Postby Kitcameron » 25 Jun 2016, 23:18

Please CM, I'm begging you, GTFTS in your own bed without all the shouting and screaming.

Please help me ladies, I have no idea what to do. My good little sleeper has started among in the night since getting chicken pox and now the only time she'll settle to sleep in her bed is bedtime. Great! I hear you say. What's the problem? The problem is when she wakes she then won't go back to sleep unles it's in my arms, and if she does fall asleep in my arms I can't transfer her to bed without waking her and her starting screaming again. Got up to her at 4am this (yesterday) morning and could t get her back to sleep so eventually got up at 5am. Tonight she woke at 10.30!!!!!! And I can't get her back to sleep. DH is fuming listening to her cry and wants to take her out in the car so she goes to sleep but I doubt he'll be able to get her back into bed so he's planning on just sleeping in the car with her, but that's not sustainable long term.

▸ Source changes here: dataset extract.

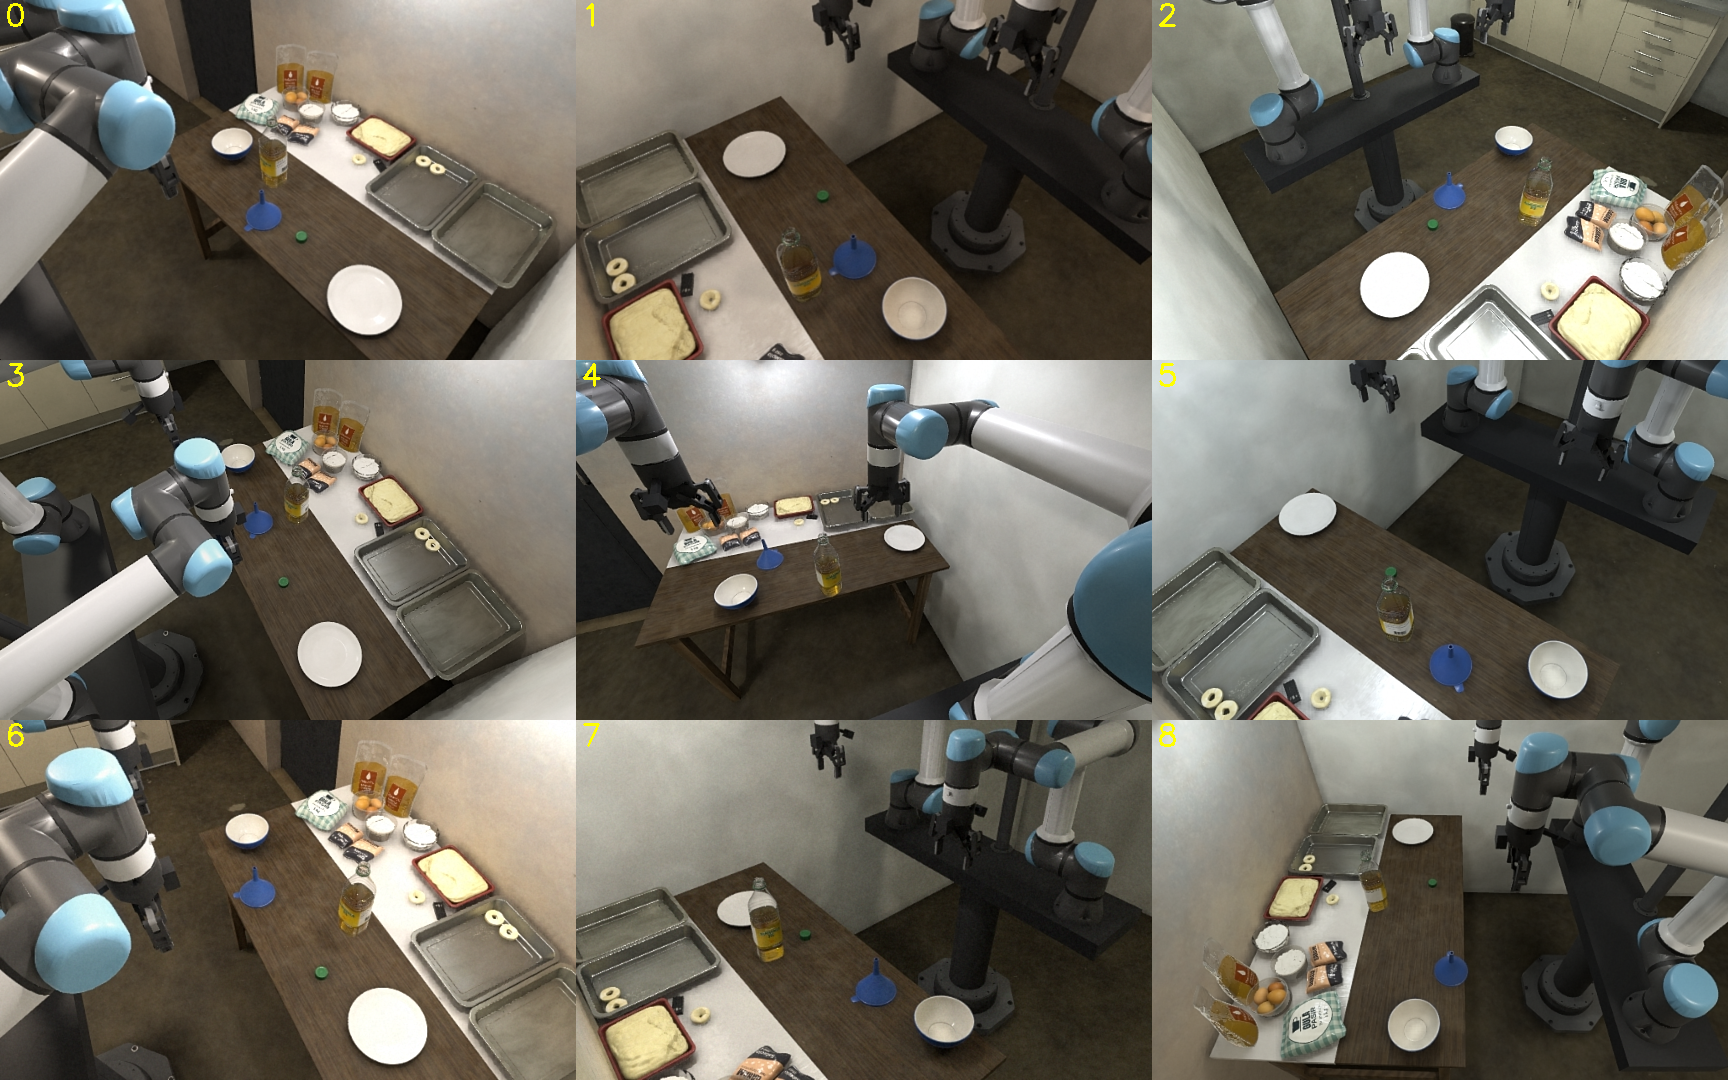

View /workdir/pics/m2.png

I've tried coming through and just cuddling but she just screams for Mummy milk. Ive tried feeding her but as soon as I stop and try and put her to bed she screams for more. Ive tried leaving her just to yell until she falls asleep but next door are banging on the wall at her. I just don't know what to do. She's woken SM up whose really poorly with the pox Atm. For lack of a better plan I've agreed with DH that I she's not asleep withi. The next 45 mins he can take her out but I doubt I'll sleep very well for worrying about hi. Driving whilst angry and he certainly won't so we'll have a crap day tomorrow with a knock on effect for the rest of the week.
Mummy to Slinky Malinky (Sept. 12) and Chunker Munker (June 14.)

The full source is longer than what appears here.